The findings obtained in the current study can be indicative of the presence of microstructural tissue changes induced by the disease in the early stages. In light of the correlation with the clinical progression, the combination of the imaging measures affected by those tissue changes could be employed as disease progression biomarker.

Cross-sectional and longitudinal studies in PD patients will be crucial to confirm our results and establish the value of the identified imaging alterations in more advanced and prodromal PD populations.

Limitations and Outlook

Here, we investigate the association between different imaging and clinical measures in a large cohort of de novo untreated PD patients. The acquisition of all those imaging modalities might be time-consuming and expensive, limiting their use in clinical protocols. However, recent advances in MRI hardware, such as improved scanner gradient performance, and software, such as parallel imaging and multi-band imaging sequences (Griswold et al., 2002; Setsompop et al., 2012; Uecker et al., 2014), can substantially reduce the time required for acquiring MRI data.

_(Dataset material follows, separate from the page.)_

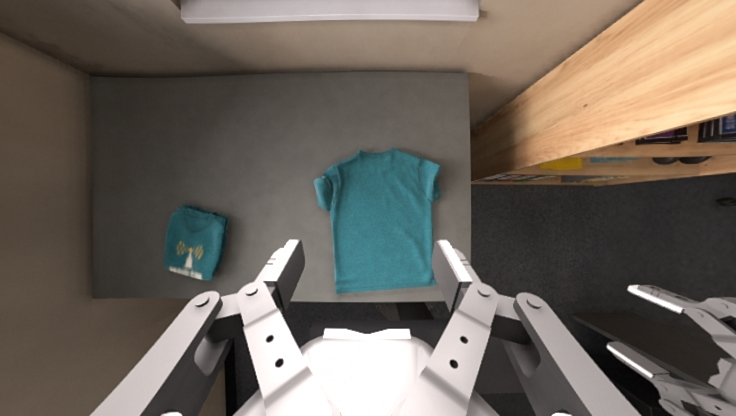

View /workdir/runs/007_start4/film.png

Despite the good correlation between brain changes and clinical scores, the study provides a reliable prediction only for some symptom subtypes. This might be due to the fact that the disease progression differentially affects the various cortical-subcortical circuits (Kish et al., 1988).

We find several potential structural and molecular imaging biomarkers altered in de novo PD patients. We further show the potential of these alterations as biomarkers of current symptom severity and their prognostic value with respect to evolution of specific PD symptom domains.

Data Availability

Publicly available datasets were analyzed in this study. This data can be found here: https://www.ppmi-info.org/.

Author Contributions

JD, FS, AB, and BD conceptualized the research project. JD organized the research project. SL executed the research project and statistical analysis, and wrote the first draft of manuscript. SL and JD designed the statistical analysis. JD critically reviewed the statistical analysis. SL, JD, FS, AB, and BD critically reviewed the manuscript.

Conflict of Interest Statement

This study was sponsored by F. Hoffmann-La Roche, Basel, Switzerland. The authors received no specific funding for this work. F. Hoffmann-La Roche provided financial contribution in the form of salary for SL, FS, AB, and JD but did not have any additional role in the study design, data collection and analysis, decision to publish, or preparation of the manuscript. The remaining author declares that the research was conducted in the absence of any commercial or financial relationships that could be construed as a potential conflict of interest.